What has happened?
The chairman of the Commodity Futures Trading Commission (CFTC) has said that his agency is "falling behind" on blockchain technology and that now is not the time for the agency's jurisdiction of the cryptocurrency market to be increased.
What does this mean?
Speaking at a congressional hearing on Wednesday before the House Committee on Agriculture, addressing questions about the agency’s priorities and its work, Chairman J. Christopher Giancarlo said that the CFTC was limited in its ability to test and generate proof of concepts about emerging technologies and systems.
In the written version of his testimony, Giancarlo said:
"The CFTC lacks the legal authority to partner and collaborate with outside entities engaging directly with FinTech and innovation within a research and testing environment, including when the CFTC receives something of value absent a formal procurement."
In his oral testimony, Giancarlo explained that innovators often ask the CFTC to participate in proof of concepts on some new technologies, especially in the area of blockchain.
For example, the CFTC was approached by a consortium of banks, service providers and tech firms to operate a regulatory node on a prototype of a blockchain system for trading credit default swaps, bank payments and other areas.
The CFTC could not participate in the project, because the sharing of data and information would be considered a gift, and the agency is prohibited from taking gifts.
Neither could the CFTC purchase or rent the ability to run a node because this would need to go through an appropriations process, with firms competing against each other.
As a result, Giancarlo said, "by the time we go through all that, this thing is already launched."
“We’re falling behind.

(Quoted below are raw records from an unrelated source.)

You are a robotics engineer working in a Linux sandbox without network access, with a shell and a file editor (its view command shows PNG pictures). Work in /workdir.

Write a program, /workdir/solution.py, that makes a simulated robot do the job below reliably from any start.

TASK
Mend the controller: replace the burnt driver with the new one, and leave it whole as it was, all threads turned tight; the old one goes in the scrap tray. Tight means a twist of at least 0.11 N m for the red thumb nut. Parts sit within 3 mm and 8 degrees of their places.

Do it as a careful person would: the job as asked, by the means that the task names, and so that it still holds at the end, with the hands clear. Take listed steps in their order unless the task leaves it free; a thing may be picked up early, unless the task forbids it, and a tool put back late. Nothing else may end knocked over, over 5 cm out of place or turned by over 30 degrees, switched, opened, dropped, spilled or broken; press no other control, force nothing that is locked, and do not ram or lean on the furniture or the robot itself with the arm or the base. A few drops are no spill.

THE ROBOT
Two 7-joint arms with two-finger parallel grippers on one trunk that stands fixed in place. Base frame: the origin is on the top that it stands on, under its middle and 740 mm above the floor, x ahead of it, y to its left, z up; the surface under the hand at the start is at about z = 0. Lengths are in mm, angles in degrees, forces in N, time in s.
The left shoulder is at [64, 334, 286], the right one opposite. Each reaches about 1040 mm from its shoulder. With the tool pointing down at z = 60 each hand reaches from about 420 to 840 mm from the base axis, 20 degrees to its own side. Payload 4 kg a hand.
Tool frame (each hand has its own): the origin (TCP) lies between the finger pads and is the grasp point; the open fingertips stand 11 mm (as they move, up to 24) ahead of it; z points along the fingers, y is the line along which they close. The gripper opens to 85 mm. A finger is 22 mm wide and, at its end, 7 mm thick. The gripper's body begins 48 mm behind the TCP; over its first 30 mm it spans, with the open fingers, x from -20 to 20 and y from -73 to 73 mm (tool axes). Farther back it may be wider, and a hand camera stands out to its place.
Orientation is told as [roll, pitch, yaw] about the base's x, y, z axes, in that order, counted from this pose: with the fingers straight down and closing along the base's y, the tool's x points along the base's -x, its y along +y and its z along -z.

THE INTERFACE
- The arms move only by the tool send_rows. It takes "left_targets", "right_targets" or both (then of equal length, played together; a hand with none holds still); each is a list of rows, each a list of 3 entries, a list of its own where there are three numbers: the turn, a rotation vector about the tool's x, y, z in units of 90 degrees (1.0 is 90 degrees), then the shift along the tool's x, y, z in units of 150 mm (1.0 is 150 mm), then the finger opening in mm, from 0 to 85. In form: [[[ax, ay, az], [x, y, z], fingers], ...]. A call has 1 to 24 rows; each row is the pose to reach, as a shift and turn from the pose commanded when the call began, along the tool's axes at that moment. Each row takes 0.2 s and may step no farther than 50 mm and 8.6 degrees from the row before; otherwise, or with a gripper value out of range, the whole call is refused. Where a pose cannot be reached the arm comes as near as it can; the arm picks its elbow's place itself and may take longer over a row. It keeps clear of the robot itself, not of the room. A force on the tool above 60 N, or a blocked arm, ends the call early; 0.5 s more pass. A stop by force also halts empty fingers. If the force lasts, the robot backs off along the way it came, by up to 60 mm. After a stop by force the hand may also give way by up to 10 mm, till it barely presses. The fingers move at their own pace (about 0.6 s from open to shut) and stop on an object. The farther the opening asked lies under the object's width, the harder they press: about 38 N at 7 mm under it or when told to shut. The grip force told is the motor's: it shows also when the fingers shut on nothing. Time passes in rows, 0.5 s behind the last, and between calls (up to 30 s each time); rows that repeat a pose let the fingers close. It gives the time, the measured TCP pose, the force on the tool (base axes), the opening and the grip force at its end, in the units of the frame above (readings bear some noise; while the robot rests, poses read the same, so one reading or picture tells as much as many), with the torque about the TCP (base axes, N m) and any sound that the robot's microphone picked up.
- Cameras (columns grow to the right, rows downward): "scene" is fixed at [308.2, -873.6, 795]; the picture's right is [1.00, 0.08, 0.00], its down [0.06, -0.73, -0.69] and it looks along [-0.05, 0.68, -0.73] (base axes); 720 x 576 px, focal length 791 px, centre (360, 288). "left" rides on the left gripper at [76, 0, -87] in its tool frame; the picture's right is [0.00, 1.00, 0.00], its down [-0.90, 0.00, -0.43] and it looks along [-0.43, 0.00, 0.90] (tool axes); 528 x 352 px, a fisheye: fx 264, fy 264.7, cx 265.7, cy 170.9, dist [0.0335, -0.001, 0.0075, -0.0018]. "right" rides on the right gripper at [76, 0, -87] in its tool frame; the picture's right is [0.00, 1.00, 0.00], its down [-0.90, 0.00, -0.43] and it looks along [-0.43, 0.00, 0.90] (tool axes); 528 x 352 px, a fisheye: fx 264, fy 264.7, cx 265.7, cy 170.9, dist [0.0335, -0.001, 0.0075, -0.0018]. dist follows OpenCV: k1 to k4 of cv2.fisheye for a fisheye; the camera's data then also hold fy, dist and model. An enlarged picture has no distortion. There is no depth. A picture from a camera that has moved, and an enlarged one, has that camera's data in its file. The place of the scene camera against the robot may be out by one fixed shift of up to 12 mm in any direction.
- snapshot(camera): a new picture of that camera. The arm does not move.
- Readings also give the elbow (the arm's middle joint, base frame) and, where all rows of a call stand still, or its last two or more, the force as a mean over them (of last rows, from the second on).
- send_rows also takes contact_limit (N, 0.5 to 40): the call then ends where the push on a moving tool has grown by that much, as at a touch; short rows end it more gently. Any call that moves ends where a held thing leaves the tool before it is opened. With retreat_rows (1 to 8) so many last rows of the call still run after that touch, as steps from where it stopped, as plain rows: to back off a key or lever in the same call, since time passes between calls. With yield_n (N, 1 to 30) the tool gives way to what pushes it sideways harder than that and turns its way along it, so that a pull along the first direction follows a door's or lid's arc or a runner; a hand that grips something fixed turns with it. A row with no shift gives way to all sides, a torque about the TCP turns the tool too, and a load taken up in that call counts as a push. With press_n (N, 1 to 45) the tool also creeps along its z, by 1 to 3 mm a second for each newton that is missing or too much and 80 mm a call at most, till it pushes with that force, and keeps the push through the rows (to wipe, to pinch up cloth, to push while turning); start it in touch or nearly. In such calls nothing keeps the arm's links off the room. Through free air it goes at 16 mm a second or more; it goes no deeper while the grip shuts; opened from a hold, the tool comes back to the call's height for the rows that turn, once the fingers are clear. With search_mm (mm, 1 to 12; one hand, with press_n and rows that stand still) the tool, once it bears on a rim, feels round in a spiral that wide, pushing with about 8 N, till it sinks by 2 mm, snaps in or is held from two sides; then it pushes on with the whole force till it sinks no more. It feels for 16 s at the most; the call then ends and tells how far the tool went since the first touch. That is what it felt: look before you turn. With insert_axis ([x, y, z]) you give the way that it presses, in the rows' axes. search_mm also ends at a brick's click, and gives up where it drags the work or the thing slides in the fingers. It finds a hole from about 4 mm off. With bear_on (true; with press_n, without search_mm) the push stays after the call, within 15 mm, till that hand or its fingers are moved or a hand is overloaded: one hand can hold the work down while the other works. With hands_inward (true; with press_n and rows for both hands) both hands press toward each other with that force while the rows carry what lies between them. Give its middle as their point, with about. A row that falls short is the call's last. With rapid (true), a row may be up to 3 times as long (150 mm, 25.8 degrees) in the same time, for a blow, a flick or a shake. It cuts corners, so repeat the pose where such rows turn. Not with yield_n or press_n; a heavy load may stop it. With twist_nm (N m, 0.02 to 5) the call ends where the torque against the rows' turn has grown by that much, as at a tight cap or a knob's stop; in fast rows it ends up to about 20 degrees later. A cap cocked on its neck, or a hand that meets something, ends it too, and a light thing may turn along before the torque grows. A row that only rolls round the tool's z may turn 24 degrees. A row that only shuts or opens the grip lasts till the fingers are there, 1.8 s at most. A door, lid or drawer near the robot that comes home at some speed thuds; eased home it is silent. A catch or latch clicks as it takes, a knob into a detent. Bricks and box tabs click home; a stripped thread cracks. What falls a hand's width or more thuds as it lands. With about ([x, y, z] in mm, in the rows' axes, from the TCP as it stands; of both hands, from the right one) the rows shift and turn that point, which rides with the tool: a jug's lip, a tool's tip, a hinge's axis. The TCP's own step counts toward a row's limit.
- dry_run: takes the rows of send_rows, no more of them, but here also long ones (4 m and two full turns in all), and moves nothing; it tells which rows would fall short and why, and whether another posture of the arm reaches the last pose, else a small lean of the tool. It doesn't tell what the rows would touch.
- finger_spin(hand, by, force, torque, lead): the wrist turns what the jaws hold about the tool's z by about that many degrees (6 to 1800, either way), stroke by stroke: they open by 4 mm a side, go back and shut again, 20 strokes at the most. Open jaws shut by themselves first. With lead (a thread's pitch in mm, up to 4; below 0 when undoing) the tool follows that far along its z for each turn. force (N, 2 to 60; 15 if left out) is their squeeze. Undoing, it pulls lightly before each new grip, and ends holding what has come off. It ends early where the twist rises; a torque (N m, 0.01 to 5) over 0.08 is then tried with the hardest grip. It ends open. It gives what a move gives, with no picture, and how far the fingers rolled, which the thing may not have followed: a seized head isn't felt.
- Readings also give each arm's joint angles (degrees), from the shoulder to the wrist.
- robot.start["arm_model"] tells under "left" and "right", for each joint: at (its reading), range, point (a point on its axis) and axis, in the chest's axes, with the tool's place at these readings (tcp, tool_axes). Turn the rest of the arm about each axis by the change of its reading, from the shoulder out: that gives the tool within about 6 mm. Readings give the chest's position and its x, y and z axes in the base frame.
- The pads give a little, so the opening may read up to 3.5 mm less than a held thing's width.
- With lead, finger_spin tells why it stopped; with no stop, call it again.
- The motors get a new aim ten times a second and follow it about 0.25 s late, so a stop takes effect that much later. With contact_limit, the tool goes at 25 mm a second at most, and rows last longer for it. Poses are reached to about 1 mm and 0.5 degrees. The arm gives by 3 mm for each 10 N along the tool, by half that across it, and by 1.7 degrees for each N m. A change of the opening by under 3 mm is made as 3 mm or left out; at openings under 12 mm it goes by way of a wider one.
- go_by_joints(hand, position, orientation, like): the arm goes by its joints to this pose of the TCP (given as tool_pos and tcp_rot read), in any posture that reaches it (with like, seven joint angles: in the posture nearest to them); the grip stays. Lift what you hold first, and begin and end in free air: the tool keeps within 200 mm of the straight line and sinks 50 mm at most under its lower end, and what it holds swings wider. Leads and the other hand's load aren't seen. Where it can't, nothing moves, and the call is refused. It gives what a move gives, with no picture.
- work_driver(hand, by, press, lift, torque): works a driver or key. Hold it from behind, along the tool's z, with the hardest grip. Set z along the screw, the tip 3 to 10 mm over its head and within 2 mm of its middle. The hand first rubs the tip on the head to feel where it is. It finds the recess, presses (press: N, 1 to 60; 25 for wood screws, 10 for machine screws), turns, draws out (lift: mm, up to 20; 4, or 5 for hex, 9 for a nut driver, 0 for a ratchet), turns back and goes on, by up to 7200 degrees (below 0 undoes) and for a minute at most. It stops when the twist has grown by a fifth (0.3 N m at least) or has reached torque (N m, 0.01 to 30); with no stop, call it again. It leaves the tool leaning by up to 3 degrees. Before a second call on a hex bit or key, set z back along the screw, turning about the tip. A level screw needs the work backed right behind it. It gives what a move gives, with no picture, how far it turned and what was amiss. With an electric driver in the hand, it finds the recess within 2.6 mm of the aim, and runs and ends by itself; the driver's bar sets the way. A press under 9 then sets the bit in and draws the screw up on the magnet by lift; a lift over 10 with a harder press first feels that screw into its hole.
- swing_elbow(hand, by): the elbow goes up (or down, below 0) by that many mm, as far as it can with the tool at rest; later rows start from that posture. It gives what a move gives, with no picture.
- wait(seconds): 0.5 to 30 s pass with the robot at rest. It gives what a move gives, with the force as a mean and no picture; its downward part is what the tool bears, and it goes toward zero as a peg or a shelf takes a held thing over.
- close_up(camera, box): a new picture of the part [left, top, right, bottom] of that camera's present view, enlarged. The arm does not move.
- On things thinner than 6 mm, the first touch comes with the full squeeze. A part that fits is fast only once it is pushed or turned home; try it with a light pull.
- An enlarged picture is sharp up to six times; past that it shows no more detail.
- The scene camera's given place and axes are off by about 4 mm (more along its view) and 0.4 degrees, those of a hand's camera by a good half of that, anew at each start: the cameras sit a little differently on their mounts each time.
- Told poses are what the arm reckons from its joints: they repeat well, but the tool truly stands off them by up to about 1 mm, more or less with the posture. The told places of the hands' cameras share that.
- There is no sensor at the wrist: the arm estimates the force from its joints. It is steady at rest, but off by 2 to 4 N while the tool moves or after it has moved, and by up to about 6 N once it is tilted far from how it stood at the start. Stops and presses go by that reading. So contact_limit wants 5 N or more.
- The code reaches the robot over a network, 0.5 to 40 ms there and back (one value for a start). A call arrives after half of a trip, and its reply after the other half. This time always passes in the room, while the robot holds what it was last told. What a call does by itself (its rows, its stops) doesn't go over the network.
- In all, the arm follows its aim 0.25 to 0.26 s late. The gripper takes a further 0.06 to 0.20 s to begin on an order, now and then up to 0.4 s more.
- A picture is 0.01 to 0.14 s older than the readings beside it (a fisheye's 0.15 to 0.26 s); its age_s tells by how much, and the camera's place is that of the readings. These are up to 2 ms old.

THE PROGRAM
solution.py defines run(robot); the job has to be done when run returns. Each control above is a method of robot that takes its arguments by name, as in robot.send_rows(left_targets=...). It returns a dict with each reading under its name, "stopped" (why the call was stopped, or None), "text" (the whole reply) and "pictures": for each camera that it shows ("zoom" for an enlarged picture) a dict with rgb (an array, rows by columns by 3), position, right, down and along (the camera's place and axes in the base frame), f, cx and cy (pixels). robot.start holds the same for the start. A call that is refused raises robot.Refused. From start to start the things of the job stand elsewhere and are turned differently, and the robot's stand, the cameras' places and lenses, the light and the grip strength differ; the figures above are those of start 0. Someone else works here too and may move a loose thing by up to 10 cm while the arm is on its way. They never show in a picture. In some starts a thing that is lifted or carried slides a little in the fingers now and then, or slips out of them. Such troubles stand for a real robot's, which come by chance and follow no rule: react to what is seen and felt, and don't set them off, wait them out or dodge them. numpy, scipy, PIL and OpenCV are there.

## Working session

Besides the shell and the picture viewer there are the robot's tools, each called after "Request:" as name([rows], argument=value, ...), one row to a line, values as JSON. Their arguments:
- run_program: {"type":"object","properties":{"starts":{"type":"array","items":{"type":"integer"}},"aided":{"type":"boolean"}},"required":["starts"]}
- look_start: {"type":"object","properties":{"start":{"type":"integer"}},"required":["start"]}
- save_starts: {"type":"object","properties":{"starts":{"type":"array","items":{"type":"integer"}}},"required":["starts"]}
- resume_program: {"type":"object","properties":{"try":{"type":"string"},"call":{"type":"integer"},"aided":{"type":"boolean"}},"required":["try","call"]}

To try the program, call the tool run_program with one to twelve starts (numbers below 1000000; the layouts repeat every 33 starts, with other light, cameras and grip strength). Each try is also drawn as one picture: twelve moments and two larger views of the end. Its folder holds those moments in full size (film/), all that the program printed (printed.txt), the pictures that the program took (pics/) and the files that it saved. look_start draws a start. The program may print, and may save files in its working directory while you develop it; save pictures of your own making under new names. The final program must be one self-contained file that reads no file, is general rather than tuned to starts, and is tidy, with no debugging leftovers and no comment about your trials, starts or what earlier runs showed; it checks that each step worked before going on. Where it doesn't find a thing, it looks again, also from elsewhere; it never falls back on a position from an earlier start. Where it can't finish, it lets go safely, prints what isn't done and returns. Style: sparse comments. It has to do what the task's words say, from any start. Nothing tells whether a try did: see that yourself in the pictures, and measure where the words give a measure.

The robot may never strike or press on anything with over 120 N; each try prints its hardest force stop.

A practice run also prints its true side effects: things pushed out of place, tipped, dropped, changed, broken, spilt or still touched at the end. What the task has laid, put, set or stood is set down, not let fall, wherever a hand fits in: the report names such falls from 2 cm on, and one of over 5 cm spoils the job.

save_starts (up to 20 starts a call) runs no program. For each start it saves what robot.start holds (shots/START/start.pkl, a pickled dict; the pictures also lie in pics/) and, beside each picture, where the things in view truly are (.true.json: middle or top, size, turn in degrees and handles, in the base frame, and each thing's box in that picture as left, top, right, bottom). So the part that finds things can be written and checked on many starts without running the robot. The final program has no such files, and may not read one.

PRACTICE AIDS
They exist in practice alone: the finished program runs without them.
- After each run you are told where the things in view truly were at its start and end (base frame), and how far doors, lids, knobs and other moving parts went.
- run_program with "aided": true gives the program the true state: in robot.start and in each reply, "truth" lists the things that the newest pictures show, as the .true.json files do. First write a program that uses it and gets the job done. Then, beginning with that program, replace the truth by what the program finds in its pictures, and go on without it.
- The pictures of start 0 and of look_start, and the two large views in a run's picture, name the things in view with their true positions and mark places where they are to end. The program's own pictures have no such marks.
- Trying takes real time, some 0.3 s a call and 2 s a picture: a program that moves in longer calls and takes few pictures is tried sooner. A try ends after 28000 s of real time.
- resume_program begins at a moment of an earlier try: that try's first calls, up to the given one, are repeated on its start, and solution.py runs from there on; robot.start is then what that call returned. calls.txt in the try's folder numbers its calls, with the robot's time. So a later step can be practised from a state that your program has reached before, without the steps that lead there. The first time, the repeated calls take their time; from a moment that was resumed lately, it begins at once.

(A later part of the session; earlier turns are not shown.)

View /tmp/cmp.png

Just two days ago, the Bank of England announced that they’re putting in a new bank-to-bank payment system in the UK, and it’s gonna be blockchain-compliant. And they’ve had the last four years […] to participate in all these blockchain beta tests that we’ve not been able to participate in and they've been able to get comfortable with the technology and they're now incorporating it. So I feel like we’re four years behind, because we do need to test it, […] we need to see how it can help us do a better job as regulator. […] Emerging financial technologies are taking us into a new chapter of economic history. There’s a lot of coordination going on.”
However, the CFTC Research Modernization Act, a bill recently introduced by Congressman Austin Scott should help the Commission go through programmes testing new technologies and enable it to learn from the process.
Representative Michael Conaway pointed out that, ironically, the CFTC can use existing powers to scrutinise blockchain projects that are already in place.
Giancarlo also addressed the question as to whether Congress should expand the CFTC's jurisdiction in respect of the cryptocurrency market.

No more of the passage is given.